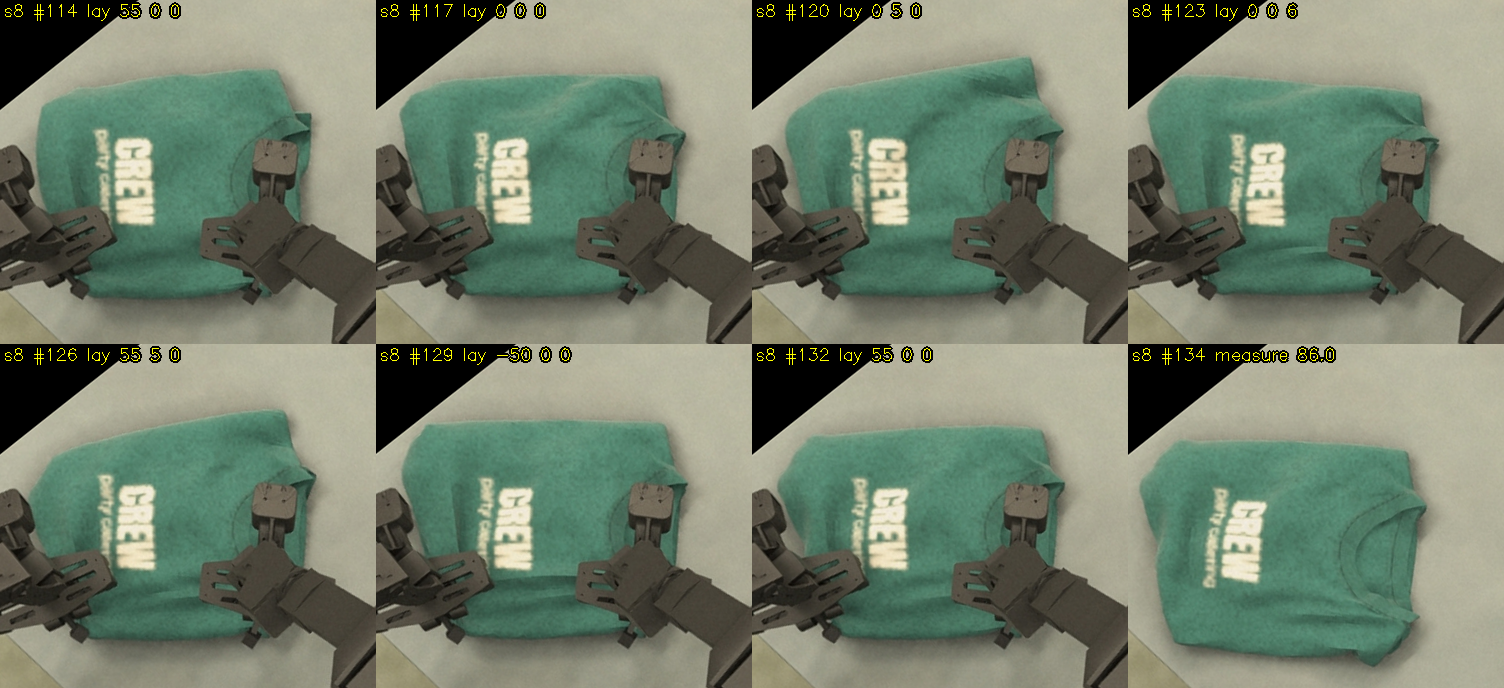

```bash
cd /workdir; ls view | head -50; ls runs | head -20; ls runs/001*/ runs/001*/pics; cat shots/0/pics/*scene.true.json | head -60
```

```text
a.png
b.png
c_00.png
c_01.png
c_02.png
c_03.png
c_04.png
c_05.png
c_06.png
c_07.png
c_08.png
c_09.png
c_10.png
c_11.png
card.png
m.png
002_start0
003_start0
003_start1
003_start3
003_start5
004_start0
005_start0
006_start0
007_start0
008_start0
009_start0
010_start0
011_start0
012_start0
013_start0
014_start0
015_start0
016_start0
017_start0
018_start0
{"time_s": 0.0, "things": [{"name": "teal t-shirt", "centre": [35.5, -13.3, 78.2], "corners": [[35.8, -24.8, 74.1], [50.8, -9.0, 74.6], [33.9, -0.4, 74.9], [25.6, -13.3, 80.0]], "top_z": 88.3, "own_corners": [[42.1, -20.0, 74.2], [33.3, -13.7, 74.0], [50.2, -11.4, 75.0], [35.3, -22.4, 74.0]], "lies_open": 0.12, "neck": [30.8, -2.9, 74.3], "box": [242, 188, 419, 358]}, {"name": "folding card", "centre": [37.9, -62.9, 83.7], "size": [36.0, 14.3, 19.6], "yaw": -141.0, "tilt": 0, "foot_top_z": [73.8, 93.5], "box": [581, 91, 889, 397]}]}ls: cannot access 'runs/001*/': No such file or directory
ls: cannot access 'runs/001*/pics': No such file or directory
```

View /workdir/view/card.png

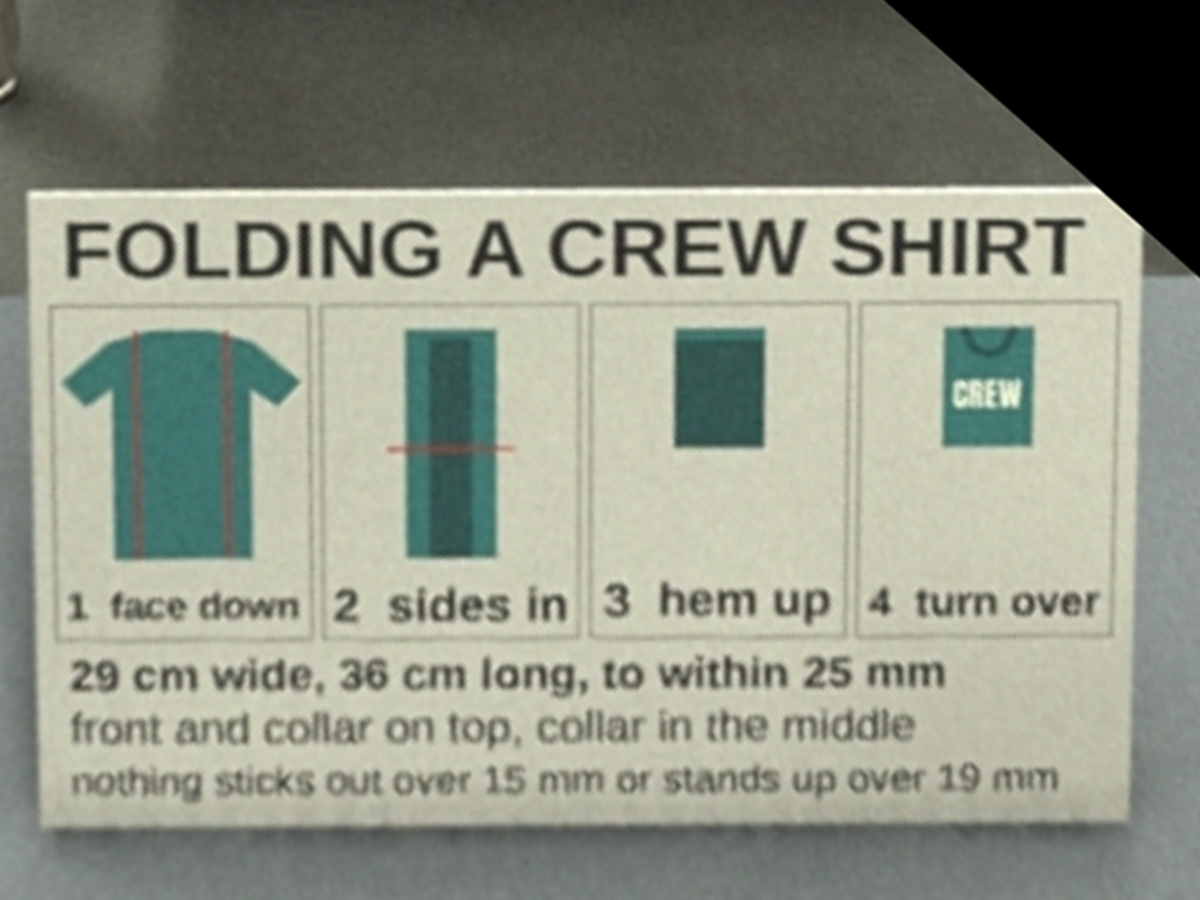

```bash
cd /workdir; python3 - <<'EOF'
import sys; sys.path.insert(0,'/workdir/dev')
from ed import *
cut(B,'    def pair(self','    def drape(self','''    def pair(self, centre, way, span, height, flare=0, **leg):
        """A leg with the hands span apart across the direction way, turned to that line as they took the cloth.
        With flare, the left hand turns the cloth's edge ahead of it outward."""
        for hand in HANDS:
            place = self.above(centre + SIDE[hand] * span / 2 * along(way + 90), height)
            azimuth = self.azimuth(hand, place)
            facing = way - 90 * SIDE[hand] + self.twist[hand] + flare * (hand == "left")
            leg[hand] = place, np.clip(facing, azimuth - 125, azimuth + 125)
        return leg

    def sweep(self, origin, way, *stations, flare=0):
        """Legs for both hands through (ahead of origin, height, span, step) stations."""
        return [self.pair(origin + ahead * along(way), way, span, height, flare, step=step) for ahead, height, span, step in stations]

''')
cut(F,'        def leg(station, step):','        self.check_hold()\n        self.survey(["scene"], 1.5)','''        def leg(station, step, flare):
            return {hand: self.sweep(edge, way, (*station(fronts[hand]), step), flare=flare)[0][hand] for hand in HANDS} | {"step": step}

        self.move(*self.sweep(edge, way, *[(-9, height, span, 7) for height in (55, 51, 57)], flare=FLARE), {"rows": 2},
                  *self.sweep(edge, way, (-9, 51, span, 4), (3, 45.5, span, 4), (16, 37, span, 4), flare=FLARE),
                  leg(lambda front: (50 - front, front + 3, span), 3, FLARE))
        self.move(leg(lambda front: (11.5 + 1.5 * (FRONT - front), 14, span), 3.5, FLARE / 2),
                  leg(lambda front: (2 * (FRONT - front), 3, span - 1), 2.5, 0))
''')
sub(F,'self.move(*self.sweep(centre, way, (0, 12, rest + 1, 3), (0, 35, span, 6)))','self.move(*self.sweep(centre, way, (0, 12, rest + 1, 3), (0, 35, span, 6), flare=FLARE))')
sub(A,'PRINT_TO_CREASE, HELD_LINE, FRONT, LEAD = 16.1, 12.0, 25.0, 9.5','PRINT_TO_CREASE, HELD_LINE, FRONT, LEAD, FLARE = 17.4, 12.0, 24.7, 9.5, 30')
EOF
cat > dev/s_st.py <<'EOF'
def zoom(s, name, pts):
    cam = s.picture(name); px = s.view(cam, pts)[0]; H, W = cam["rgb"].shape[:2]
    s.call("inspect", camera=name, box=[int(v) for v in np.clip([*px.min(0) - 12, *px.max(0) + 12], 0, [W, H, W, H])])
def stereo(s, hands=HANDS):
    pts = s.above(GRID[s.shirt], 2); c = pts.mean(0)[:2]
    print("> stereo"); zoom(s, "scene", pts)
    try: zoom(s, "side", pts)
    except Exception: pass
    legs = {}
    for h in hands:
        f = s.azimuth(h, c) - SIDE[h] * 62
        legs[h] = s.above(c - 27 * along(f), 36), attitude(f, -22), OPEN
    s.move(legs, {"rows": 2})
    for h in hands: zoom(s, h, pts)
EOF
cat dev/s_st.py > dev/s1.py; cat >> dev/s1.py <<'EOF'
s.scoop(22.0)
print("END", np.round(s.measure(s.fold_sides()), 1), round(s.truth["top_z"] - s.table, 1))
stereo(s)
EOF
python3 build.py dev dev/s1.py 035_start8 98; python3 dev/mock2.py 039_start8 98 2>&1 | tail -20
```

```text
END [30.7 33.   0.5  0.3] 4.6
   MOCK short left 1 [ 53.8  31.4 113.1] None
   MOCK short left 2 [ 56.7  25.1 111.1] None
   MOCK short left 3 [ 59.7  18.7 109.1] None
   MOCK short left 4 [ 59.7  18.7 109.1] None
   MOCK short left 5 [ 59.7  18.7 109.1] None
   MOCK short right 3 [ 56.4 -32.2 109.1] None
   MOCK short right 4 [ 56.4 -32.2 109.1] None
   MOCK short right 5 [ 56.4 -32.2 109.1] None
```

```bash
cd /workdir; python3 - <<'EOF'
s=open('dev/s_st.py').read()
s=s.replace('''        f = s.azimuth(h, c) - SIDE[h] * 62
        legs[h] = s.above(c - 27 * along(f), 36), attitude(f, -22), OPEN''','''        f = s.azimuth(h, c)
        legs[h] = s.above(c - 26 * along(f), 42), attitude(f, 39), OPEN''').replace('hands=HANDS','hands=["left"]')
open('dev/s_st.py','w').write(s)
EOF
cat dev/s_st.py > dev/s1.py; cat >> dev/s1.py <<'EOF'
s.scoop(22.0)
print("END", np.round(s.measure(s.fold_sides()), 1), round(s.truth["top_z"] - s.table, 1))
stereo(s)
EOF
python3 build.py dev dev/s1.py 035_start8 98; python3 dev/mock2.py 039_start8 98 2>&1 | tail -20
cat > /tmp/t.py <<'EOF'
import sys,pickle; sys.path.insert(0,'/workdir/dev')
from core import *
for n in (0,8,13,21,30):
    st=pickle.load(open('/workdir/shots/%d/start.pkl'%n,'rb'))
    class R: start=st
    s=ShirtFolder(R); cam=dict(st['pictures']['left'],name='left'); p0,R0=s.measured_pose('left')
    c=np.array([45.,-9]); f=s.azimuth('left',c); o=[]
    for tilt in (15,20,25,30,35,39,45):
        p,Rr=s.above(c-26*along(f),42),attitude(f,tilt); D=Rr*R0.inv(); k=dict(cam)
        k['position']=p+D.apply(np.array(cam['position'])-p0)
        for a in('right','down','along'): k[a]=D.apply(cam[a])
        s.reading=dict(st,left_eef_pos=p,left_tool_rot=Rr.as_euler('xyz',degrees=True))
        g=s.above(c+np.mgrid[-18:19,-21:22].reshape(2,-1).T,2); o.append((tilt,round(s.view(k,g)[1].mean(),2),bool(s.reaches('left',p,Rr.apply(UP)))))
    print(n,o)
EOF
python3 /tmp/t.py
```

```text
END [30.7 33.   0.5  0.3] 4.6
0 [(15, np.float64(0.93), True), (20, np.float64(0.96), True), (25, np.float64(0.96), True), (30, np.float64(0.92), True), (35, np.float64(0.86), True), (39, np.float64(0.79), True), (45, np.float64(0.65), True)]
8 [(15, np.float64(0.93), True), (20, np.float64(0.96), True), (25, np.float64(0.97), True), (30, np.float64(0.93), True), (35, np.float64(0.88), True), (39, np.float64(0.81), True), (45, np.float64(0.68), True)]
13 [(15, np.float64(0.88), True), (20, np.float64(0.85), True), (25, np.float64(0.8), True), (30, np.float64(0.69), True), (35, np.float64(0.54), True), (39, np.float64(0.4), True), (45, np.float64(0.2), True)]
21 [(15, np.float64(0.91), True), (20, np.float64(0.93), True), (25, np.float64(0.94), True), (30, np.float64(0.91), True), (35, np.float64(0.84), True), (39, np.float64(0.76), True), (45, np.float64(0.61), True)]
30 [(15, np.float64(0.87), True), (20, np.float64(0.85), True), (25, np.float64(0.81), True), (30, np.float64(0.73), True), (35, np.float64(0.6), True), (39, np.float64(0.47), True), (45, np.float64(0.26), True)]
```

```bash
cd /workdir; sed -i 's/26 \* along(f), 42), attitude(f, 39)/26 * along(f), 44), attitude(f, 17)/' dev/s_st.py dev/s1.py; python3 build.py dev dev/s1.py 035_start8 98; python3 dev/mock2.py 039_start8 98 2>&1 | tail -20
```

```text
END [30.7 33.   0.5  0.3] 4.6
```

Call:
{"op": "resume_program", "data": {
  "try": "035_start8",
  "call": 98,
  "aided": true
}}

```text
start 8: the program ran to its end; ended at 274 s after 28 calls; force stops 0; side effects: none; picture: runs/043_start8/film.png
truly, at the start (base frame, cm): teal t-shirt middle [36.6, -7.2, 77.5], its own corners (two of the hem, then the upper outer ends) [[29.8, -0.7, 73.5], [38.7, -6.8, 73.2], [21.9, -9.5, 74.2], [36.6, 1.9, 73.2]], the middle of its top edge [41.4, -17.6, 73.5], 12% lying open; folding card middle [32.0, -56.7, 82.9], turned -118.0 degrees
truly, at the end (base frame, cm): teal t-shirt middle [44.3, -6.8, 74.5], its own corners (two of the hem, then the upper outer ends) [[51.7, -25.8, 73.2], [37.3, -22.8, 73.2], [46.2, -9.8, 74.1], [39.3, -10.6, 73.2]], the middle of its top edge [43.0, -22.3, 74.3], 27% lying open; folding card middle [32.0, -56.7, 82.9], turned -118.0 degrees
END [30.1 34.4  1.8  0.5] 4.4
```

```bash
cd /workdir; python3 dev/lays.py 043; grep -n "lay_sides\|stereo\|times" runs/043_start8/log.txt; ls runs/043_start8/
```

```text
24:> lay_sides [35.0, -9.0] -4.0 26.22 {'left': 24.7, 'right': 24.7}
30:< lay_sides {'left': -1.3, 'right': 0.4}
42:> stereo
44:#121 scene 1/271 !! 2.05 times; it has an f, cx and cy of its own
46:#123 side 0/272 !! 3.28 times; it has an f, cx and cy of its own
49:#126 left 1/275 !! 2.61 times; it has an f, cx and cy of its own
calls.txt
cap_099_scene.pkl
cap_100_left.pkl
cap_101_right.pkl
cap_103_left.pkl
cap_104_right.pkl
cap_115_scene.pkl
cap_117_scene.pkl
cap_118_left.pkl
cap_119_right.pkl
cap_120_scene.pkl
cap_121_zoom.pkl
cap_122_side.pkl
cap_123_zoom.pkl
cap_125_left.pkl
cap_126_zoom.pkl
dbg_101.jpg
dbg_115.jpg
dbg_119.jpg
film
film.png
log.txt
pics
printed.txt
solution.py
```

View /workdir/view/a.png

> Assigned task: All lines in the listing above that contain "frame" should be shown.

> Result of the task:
truly, at the start (base frame, cm): teal t-shirt middle [36.6, -7.2, 77.5], its own corners (two of the hem, then the upper outer ends) [[29.8, -0.7, 73.5], [38.7, -6.8, 73.2], [21.9, -9.5, 74.2], [36.6, 1.9, 73.2]], the middle of its top edge [41.4, -17.6, 73.5], 12% lying open; folding card middle [32.0, -56.7, 82.9], turned -118.0 degrees
truly, at the end (base frame, cm): teal t-shirt middle [44.3, -6.8, 74.5], its own corners (two of the hem, then the upper outer ends) [[51.7, -25.8, 73.2], [37.3, -22.8, 73.2], [46.2, -9.8, 74.1], [39.3, -10.6, 73.2]], the middle of its top edge [43.0, -22.3, 74.3], 27% lying open; folding card middle [32.0, -56.7, 82.9], turned -118.0 degrees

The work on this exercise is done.